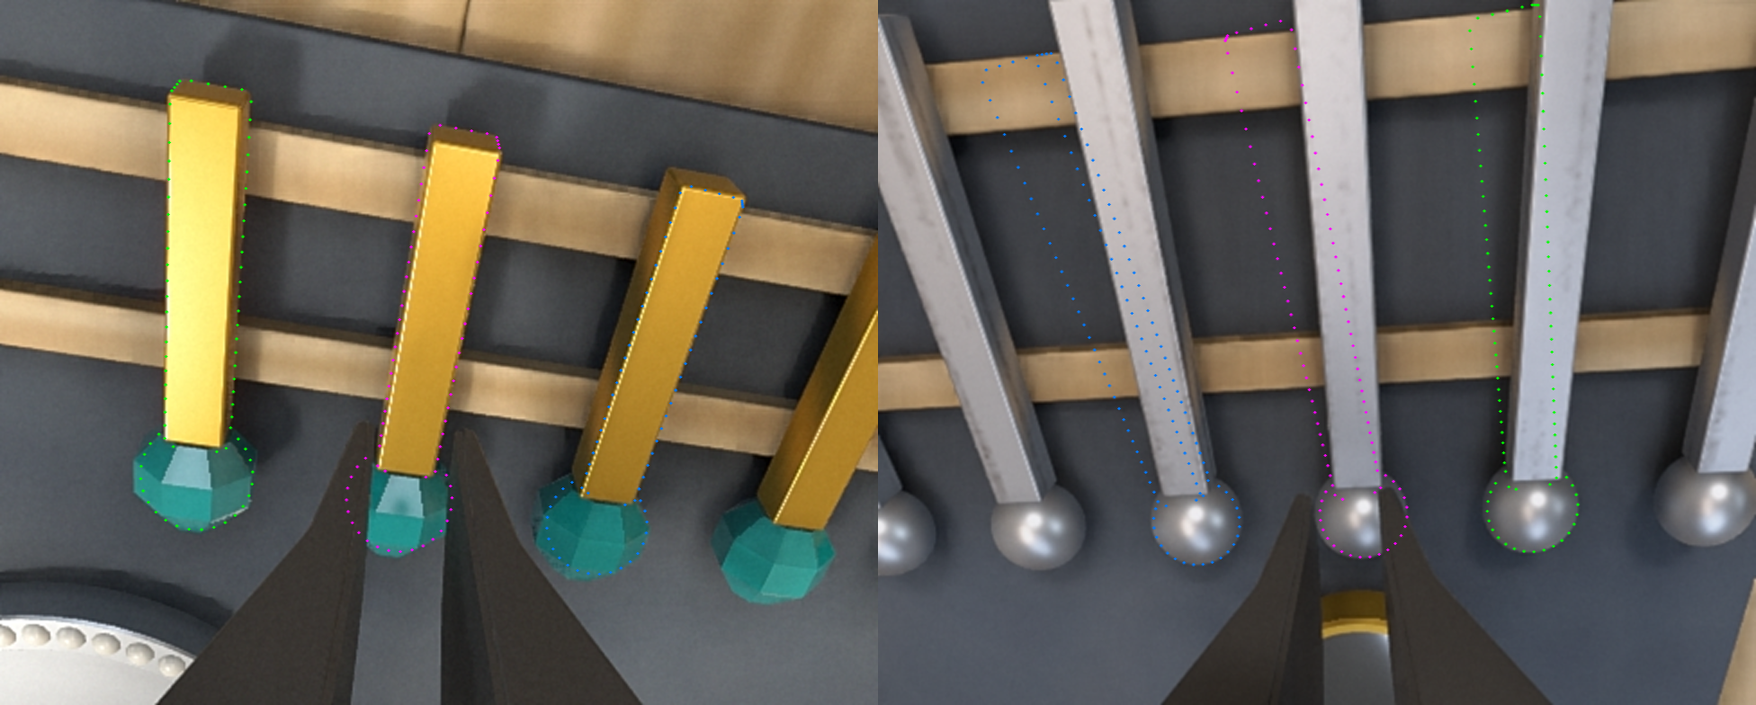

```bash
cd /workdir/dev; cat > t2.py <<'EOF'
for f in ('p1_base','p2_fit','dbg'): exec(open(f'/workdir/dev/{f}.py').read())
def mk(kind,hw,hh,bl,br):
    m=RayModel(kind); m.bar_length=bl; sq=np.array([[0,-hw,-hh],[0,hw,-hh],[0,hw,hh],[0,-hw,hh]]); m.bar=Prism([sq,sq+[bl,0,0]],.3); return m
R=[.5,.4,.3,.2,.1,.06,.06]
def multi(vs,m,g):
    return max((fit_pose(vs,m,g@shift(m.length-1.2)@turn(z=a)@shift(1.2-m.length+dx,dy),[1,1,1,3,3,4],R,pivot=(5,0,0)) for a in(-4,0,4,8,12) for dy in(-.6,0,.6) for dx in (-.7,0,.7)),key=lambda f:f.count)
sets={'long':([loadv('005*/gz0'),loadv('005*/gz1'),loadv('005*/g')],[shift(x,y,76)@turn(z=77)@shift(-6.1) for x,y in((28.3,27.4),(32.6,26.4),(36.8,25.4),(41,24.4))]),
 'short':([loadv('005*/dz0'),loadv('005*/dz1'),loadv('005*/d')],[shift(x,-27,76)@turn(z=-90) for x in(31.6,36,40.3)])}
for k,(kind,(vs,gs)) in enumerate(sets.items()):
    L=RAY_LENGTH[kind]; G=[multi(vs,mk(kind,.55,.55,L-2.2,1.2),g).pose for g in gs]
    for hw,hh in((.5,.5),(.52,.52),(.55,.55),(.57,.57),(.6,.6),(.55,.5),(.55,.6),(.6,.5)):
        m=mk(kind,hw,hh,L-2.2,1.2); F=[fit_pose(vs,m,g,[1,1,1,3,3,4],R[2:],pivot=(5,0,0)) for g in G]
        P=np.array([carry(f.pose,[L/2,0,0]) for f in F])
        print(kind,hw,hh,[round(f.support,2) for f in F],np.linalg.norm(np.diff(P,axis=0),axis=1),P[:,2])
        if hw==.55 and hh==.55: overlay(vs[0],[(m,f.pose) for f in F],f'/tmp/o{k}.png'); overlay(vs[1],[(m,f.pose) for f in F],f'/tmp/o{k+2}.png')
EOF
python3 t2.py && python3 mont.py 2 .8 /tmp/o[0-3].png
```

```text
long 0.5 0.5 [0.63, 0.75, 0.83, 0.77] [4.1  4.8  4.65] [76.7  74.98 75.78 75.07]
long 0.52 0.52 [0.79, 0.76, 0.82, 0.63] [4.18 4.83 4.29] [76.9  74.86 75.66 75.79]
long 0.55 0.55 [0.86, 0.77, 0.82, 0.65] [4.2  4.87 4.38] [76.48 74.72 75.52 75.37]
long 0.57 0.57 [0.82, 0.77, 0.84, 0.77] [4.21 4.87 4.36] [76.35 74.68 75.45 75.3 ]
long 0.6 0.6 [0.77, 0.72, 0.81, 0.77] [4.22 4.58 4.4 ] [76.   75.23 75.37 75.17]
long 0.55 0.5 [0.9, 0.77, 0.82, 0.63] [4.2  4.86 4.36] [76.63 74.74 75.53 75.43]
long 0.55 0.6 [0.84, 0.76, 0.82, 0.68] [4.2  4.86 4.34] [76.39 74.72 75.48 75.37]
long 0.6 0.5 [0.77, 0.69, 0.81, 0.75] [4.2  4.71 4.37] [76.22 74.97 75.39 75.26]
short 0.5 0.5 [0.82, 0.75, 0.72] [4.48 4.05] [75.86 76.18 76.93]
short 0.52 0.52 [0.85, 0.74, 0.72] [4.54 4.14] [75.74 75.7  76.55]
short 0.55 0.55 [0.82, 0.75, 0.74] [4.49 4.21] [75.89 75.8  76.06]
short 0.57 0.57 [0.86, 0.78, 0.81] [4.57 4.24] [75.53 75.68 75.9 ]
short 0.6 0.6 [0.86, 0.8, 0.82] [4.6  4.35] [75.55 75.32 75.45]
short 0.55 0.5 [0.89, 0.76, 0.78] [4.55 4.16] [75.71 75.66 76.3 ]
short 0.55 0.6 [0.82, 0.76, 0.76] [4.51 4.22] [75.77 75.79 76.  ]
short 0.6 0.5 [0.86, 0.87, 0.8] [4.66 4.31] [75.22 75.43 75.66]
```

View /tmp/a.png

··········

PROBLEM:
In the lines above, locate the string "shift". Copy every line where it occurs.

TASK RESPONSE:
    return max((fit_pose(vs,m,g@shift(m.length-1.2)@turn(z=a)@shift(1.2-m.length+dx,dy),[1,1,1,3,3,4],R,pivot=(5,0,0)) for a in(-4,0,4,8,12) for dy in(-.6,0,.6) for dx in (-.7,0,.7)),key=lambda f:f.count)
sets={'long':([loadv('005*/gz0'),loadv('005*/gz1'),loadv('005*/g')],[shift(x,y,76)@turn(z=77)@shift(-6.1) for x,y in((28.3,27.4),(32.6,26.4),(36.8,25.4),(41,24.4))]),
 'short':([loadv('005*/dz0'),loadv('005*/dz1'),loadv('005*/d')],[shift(x,-27,76)@turn(z=-90) for x in(31.6,36,40.3)])}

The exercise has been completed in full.